The invisible defects we fixed before going live
Migrating 239 articles in 5 languages mostly means facing a series of details that do not show at first glance and cost a lot once the site is live. A fast, unchecked migration lets them through. Three examples from this project.
- Page addresses held hostage by old versions. In Webflow, deleting a page in the working version does not remove it from the version already published. The old address stays "taken" and stops the new page from claiming the right URL, which is a problem when that URL carries the ranking. We cleaned the working version and the published version, in the right order, to free each address.
- Bulleted lists that vanished as soon as the article was reopened. Some nested lists displayed correctly on the public site but emptied themselves the moment an editor reopened the article in Webflow. The content held until the first edit. We rewrote those lists in the format the Webflow editor understands natively, across nearly 130 articles.
- A form sliding to the very bottom of the page. The contact form embedded in the articles had no anchor point in the code. With nowhere to attach, it was pushed down to the footer instead of appearing in the body. We put that anchor back on nearly 190 articles, in all 5 languages.
A systematic check detects these defects before going live. Otherwise you find them three months later, in Google's reports.
What to take away
- A successful migration starts with the cull. Dropping 54 outdated articles is worth more than moving them across neatly.
- Multilingual content is built, not translated. One reliable source language, a locked structure, and the four others generate without drifting.
- SEO does not survive on its own. Rebuilt internal links, completed metas and 301 redirects are one single job: miss one, and the ranking goes.
- What is not checked is not done. Reading every item back via the API after writing is what turns "we pushed it" into "it is live and correct".
How do you migrate a multilingual site from WordPress to Webflow without losing SEO?
By preparing the migration offline and replaying it through the API rather than doing it by hand. Internal links are rewritten to the real slugs of each language, titles and meta descriptions are kept or completed, a 301 redirect plan covers the old addresses, and every page is read back automatically after publishing to confirm no SEO element was lost.

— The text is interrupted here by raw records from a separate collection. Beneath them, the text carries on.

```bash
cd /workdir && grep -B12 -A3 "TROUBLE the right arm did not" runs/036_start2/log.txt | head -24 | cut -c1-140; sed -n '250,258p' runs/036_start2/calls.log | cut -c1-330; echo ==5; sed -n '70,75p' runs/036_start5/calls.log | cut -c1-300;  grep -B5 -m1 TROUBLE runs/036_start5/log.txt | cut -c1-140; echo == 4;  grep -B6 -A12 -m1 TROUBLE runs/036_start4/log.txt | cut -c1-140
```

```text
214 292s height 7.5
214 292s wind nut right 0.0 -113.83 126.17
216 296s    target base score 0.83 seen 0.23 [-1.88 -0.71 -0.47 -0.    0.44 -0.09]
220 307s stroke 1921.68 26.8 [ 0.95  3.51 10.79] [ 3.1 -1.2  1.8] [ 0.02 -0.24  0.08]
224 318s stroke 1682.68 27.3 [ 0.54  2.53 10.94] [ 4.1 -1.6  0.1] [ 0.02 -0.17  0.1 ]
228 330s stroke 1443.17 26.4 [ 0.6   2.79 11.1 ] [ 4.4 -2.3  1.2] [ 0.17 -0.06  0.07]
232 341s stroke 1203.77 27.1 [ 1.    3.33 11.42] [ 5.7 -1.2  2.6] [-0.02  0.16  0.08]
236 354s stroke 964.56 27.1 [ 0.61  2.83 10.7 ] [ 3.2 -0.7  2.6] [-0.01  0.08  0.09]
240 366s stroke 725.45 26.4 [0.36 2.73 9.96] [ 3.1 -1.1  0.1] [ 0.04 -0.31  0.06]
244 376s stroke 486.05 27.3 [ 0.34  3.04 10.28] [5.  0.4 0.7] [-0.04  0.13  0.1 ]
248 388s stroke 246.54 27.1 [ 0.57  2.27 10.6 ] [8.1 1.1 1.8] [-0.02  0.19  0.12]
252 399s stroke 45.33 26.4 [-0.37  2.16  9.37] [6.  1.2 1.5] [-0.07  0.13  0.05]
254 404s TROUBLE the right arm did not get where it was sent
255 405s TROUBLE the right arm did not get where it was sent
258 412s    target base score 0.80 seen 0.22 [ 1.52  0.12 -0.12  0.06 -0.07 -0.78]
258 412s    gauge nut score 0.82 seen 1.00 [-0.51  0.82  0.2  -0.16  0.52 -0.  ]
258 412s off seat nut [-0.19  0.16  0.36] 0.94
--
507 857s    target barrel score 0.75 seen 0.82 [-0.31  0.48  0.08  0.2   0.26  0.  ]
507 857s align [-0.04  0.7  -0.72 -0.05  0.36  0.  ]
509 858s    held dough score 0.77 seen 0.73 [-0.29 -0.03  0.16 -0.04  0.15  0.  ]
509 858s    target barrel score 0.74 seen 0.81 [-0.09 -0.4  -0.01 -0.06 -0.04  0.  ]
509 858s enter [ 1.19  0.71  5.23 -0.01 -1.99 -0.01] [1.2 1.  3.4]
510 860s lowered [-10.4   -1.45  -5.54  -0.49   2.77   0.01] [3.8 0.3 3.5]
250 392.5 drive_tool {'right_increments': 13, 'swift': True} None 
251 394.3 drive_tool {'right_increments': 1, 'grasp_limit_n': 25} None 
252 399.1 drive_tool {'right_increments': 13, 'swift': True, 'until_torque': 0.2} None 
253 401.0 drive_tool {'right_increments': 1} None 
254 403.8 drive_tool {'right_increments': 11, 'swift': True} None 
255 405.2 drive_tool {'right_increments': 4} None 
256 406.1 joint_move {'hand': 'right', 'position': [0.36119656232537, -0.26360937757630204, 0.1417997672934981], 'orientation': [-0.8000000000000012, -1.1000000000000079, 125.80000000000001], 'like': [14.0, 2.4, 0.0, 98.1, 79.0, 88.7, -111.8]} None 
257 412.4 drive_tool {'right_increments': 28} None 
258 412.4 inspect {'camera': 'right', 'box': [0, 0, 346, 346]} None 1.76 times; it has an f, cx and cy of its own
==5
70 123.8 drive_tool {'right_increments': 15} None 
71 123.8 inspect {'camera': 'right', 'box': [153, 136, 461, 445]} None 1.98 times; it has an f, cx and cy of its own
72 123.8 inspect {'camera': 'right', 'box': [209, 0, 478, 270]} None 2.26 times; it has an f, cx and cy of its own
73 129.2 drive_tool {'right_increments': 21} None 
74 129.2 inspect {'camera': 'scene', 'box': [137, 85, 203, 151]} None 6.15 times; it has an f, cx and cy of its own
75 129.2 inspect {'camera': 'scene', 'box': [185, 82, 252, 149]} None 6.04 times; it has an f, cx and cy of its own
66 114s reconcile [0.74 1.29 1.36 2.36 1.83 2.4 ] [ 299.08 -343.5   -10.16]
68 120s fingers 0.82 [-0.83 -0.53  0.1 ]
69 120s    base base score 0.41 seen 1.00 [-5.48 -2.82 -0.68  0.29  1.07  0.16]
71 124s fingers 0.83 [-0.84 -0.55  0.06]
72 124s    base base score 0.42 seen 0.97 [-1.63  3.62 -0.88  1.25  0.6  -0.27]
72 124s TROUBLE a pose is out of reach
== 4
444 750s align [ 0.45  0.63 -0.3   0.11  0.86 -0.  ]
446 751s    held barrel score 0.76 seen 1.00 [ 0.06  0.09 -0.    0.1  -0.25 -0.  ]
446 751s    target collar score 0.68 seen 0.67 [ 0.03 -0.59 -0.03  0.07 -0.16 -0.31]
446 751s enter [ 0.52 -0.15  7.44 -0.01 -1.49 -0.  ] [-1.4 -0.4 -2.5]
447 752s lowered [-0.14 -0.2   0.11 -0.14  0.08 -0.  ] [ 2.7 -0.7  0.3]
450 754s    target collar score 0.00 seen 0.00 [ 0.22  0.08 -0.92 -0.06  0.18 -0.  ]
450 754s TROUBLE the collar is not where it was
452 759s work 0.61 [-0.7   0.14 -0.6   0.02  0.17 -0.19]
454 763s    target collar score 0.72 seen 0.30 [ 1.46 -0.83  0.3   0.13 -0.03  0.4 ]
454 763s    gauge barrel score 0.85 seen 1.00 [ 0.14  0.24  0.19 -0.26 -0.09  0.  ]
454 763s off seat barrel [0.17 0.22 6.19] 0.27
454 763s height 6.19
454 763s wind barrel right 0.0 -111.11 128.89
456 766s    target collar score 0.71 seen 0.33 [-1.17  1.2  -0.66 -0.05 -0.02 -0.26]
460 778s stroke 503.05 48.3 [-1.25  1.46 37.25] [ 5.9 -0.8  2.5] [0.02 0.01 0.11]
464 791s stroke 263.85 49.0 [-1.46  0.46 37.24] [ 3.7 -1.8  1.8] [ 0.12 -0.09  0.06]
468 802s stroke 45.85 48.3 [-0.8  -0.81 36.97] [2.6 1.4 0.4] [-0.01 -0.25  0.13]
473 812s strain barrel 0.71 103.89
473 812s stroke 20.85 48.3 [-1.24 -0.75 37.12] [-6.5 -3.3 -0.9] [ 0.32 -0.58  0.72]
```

Can AI localise a site into several languages reliably?
Yes, as long as you impose a structural constraint: the HTML layout stays identical from one language to the next, only the text is translated, and a guardrail checks that no tag has drifted. For CoverManager, Spanish was the source and AI produced the four other languages at constant structure.
How long does it take to migrate several hundred articles to Webflow?
For CoverManager, the content migration took about two weeks, inside an eleven-week redesign project. By hand, the same volume means several months. The gain comes from API automation and AI localisation, which absorb the volume without copy-pasting.
What does Claude Code bring to a Webflow migration?
Claude Code orchestrates AI agents that read, transform and publish content through Webflow's API, while handling localisation, SEO clean-up and verification. The whole thing is replayable: if something looks wrong, you fix it and run it again without creating duplicates.
How do you avoid broken links and duplicates in a Webflow migration?
By making the process idempotent, with each source item tied to its Webflow identifier and therefore never recreated twice, and by rewriting internal links from the slugs actually published. A written-versus-read-back reconciliation confirms, at the end, that the number of live pages matches the expected count exactly.